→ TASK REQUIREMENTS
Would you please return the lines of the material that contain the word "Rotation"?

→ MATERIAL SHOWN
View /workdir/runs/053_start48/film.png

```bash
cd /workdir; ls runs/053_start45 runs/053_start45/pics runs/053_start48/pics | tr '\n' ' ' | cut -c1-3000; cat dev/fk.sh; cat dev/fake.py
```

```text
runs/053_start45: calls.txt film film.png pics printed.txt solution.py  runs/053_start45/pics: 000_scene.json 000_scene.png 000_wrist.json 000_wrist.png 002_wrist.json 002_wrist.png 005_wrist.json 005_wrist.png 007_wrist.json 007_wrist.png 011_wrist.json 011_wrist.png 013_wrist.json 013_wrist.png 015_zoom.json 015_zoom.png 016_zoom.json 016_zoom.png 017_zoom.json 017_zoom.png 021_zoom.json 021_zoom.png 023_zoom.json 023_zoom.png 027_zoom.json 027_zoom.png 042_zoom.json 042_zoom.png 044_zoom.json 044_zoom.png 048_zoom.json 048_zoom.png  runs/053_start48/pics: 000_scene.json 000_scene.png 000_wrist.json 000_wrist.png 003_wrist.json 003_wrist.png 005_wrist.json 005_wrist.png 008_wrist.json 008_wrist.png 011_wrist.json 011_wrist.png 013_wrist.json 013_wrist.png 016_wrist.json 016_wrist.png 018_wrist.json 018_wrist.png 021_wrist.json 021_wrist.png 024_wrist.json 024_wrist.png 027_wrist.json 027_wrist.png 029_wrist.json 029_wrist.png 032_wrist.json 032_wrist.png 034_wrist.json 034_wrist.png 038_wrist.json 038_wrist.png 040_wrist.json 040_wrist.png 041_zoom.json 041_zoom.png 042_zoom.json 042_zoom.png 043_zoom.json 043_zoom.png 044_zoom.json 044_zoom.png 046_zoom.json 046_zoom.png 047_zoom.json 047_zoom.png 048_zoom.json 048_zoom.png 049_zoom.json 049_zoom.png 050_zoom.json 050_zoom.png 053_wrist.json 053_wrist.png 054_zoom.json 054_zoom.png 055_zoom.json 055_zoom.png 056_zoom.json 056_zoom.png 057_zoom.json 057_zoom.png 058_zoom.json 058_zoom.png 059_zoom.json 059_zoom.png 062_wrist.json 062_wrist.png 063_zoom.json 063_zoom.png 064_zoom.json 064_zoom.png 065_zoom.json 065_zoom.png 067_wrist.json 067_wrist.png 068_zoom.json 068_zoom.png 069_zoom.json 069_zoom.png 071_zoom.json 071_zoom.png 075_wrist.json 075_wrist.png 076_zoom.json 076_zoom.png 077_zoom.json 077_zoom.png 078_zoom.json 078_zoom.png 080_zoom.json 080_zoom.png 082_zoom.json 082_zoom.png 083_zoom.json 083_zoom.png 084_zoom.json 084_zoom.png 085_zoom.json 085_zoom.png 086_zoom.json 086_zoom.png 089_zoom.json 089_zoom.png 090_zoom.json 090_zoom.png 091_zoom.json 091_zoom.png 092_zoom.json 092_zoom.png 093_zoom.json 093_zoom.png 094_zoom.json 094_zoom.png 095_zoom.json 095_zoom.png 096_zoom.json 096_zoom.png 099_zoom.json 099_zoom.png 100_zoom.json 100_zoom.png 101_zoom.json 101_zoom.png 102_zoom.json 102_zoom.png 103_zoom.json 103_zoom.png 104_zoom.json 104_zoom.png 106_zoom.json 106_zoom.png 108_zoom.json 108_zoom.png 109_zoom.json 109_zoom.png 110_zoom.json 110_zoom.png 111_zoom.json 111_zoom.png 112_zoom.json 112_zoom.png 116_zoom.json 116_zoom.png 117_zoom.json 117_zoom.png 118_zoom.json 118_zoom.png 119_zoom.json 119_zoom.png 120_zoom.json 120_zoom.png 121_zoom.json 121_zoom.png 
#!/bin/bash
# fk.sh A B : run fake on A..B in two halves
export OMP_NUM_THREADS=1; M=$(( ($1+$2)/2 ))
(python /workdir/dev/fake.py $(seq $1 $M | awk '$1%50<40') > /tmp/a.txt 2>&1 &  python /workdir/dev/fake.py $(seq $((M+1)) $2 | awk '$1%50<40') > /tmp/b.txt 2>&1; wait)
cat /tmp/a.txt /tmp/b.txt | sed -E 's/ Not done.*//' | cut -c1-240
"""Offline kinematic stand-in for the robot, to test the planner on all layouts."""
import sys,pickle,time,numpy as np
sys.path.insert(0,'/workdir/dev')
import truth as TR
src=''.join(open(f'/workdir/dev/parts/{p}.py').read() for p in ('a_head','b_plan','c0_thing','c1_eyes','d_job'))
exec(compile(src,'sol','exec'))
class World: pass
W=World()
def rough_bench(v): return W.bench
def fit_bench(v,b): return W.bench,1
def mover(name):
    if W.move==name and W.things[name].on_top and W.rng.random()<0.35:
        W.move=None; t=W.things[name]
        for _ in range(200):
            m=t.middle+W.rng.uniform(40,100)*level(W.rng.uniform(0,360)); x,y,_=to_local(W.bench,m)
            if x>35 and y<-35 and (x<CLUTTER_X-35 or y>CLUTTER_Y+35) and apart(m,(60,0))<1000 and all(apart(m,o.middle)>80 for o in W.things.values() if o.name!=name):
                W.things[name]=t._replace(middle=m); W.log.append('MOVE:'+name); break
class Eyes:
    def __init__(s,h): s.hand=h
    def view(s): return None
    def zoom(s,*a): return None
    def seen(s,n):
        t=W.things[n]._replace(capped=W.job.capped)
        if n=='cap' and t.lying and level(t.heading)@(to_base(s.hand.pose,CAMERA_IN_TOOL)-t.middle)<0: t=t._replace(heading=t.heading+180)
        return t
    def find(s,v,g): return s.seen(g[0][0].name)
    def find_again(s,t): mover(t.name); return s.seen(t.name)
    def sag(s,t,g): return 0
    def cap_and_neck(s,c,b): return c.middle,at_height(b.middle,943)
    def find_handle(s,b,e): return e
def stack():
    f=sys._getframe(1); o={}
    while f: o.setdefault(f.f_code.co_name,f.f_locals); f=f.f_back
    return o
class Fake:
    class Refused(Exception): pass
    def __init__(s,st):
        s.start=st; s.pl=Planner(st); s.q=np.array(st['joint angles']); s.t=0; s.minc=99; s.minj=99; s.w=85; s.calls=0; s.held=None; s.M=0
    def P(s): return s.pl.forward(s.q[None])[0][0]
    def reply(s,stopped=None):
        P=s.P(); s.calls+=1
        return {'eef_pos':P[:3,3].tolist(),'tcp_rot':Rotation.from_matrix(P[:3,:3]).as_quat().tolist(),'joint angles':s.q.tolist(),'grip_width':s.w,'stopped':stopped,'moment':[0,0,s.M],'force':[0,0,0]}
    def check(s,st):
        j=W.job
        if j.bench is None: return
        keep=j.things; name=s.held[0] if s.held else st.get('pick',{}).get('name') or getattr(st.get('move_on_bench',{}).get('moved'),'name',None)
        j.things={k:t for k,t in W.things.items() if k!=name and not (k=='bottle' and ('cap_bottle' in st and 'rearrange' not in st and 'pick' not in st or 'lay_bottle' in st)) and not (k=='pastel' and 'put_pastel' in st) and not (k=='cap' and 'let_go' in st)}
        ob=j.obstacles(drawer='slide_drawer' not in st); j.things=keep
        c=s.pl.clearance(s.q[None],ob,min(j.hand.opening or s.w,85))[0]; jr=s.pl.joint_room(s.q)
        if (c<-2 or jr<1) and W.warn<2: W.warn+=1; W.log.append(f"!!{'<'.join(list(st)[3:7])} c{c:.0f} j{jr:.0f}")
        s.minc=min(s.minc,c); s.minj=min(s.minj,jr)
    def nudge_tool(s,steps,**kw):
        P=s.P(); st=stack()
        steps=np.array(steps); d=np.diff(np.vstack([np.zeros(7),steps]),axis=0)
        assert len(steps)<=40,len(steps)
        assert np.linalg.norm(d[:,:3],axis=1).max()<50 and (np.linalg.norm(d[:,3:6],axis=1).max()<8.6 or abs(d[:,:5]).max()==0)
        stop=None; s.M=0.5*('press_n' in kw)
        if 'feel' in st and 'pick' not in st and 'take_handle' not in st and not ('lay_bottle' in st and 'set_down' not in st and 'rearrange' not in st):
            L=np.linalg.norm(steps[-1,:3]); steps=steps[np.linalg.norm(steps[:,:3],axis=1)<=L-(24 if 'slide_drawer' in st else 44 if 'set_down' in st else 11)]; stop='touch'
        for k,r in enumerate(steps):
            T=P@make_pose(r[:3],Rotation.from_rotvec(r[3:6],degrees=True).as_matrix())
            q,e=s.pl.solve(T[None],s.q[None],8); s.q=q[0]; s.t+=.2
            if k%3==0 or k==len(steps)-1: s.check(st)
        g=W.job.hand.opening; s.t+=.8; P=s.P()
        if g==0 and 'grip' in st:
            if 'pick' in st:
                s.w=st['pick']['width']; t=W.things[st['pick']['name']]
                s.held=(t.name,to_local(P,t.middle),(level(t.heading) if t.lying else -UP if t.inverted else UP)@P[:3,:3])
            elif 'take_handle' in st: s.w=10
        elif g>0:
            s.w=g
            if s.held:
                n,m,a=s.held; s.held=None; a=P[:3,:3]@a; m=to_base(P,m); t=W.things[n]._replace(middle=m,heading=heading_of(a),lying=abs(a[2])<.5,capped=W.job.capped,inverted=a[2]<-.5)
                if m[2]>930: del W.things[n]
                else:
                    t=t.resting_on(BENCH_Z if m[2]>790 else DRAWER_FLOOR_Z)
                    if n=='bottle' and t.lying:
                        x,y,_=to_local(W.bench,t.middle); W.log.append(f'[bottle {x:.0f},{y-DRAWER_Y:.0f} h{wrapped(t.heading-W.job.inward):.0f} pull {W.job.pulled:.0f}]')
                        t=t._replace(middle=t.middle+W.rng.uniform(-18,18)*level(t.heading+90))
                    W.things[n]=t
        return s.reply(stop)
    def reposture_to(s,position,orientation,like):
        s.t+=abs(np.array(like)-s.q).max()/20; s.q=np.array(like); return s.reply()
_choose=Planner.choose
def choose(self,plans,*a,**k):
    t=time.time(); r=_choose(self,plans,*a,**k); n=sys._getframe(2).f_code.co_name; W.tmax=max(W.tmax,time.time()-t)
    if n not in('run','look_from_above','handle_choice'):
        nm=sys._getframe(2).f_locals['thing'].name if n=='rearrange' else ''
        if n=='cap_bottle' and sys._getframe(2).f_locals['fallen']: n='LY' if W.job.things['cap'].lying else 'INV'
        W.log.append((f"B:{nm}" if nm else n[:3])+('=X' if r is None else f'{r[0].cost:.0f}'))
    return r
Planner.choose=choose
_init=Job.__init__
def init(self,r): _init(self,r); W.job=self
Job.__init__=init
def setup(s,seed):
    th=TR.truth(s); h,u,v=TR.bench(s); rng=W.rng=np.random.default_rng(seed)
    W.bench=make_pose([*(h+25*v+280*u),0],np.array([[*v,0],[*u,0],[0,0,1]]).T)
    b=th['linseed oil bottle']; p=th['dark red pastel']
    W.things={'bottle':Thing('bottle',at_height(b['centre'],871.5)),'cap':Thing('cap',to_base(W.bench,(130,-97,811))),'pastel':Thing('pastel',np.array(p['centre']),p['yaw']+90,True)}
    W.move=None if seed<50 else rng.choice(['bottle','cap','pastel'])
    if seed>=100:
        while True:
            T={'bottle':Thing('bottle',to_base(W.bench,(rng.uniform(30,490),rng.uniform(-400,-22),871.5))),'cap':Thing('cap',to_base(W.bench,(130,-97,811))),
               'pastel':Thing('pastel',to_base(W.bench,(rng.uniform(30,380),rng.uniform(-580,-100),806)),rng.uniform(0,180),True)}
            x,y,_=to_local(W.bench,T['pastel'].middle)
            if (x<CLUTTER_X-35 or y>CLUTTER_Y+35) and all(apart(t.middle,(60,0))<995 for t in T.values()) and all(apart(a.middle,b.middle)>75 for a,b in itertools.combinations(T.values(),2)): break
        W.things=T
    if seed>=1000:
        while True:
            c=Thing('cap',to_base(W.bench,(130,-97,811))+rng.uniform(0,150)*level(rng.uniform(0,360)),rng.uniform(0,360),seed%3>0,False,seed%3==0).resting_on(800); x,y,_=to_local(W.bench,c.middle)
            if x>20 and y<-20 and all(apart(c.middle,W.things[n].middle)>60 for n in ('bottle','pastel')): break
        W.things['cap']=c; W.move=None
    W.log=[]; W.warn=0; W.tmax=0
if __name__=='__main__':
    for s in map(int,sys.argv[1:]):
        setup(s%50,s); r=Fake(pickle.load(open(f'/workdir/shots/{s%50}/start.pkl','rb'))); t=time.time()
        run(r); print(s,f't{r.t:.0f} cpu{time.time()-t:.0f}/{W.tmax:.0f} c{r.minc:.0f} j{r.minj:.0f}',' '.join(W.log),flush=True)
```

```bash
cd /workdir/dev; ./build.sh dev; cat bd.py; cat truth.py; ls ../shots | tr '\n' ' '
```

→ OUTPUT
        return {'eef_pos':P[:3,3].tolist(),'tcp_rot':Rotation.from_matrix(P[:3,:3]).as_quat().tolist(),'joint angles':s.q.tolist(),'grip_width':s.w,'stopped':stopped,'moment':[0,0,s.M],'force':[0,0,0]}
            T=P@make_pose(r[:3],Rotation.from_rotvec(r[3:6],degrees=True).as_matrix())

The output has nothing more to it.